= Léo Chauliac =

French jazz pianist and composer

Léo Chauliac, né Léon Chauliac (6 February 1913 – 27 October 1977), was a French jazz pianist, composer and conductor.

A jazz pianist in the 1930s, Léo Chauliac was the accompanist of Charles Trenet from 1941 to 1943, a singer for whom he composed many popular songs. He rubbed shoulders and played with the greatest musicians of the time: Hubert Rostaing, Aimé Barelli, Alix Combelle and Henri Crolla. For a while, as conductor of the orchestra of the famous restaurant Maxim's, he will be the companion for some records by André Claveau and Jacqueline Danno. But it was above all with Jean-Claude Pascal that he wove a long musical career in the 1960s, orchestrating among other things Nous les amoureux, winner of the 1961 Eurovision Song Contest.

==Career==
Born in 1913 in Marseille, Chauliac began his piano studies at the Conservatoire de Marseille where he won a first prize after two years. Then, he came to Paris where he worked with José Iturbi and especially his sister Amparo Iturbi and followed the courses of the Conservatoire de Paris. On November 15, 1930, he was admitted to Santiago Riera's piano class, which he followed until 1935. In 1931 he obtained the 2nd Medal of Solfeggio, in 1932 the 2nd Piano Prize and in 1933, the 1st Piano Prize. During his musical studies at the Conservatoire de Paris, he was in the same class as Maurice Baquet, Henri Betti, Paul Bonneau, Henri Dutilleux, Pierre Spiers and Raymond Trouard.
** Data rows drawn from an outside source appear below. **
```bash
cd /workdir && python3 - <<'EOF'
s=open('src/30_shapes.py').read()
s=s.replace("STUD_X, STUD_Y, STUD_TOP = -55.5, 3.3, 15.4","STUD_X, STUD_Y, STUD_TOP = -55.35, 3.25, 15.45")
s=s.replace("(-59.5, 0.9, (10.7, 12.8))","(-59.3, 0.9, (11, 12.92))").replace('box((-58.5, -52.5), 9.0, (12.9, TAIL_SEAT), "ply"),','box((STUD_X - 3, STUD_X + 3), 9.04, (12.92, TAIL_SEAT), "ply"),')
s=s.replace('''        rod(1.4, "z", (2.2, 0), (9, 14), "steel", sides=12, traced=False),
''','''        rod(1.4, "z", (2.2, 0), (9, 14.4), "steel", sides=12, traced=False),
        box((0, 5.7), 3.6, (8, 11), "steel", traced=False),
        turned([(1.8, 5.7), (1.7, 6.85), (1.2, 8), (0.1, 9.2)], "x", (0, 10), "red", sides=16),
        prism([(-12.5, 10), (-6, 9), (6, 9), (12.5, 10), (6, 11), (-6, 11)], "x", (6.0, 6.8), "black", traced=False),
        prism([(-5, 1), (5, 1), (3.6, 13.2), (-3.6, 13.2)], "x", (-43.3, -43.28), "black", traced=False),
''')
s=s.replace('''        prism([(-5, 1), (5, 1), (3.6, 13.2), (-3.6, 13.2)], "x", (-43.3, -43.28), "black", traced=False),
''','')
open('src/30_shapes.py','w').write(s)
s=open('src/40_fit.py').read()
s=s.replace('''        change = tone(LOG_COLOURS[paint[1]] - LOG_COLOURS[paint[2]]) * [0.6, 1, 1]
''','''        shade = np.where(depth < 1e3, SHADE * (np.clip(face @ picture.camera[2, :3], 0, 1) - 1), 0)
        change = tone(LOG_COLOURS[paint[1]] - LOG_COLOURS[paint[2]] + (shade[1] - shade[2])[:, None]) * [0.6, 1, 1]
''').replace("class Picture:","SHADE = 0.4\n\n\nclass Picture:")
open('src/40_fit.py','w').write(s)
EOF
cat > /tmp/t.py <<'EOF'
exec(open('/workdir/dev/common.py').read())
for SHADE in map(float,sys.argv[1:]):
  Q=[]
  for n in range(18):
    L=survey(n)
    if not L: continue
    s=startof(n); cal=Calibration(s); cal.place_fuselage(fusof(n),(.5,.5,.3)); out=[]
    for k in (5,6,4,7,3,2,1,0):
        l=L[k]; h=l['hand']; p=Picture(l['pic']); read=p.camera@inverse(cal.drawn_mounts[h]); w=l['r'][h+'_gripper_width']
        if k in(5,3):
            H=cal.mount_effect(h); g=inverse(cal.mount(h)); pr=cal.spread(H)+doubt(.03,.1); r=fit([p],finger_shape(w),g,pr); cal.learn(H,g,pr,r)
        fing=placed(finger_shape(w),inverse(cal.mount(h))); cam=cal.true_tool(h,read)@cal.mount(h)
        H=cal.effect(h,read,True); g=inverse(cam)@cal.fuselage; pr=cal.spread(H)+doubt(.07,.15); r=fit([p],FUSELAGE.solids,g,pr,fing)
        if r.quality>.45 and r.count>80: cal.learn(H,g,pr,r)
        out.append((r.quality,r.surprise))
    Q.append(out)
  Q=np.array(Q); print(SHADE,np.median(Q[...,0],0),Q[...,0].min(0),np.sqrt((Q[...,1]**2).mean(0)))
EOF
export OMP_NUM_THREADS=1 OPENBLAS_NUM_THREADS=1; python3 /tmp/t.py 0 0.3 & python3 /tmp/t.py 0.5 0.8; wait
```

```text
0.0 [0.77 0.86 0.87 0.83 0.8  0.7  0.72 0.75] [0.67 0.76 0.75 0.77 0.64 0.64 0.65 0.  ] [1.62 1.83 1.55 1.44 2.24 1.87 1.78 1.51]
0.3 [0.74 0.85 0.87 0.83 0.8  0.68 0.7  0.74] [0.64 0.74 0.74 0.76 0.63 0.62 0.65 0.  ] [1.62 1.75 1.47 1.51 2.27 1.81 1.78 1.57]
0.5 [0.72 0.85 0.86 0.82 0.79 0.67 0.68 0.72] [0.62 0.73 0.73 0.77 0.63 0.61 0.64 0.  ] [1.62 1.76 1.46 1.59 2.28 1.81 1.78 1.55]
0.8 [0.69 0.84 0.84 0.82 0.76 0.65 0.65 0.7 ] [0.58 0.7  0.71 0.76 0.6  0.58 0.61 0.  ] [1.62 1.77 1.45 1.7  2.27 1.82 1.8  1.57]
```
He started playing jazz and then played in a Parisian club, Le Fétiche. In 1934–1935, he was a pianist in the "Grégor et ses Grégoriens" orchestra. He then toured with commercial orchestras such as that of Eddie Foy Sr. With the latter, he performed at the end of 1936 at "Le Bœuf sur le toit". In 1937, he played at the "Swing Time" in André Ekyans orchestra.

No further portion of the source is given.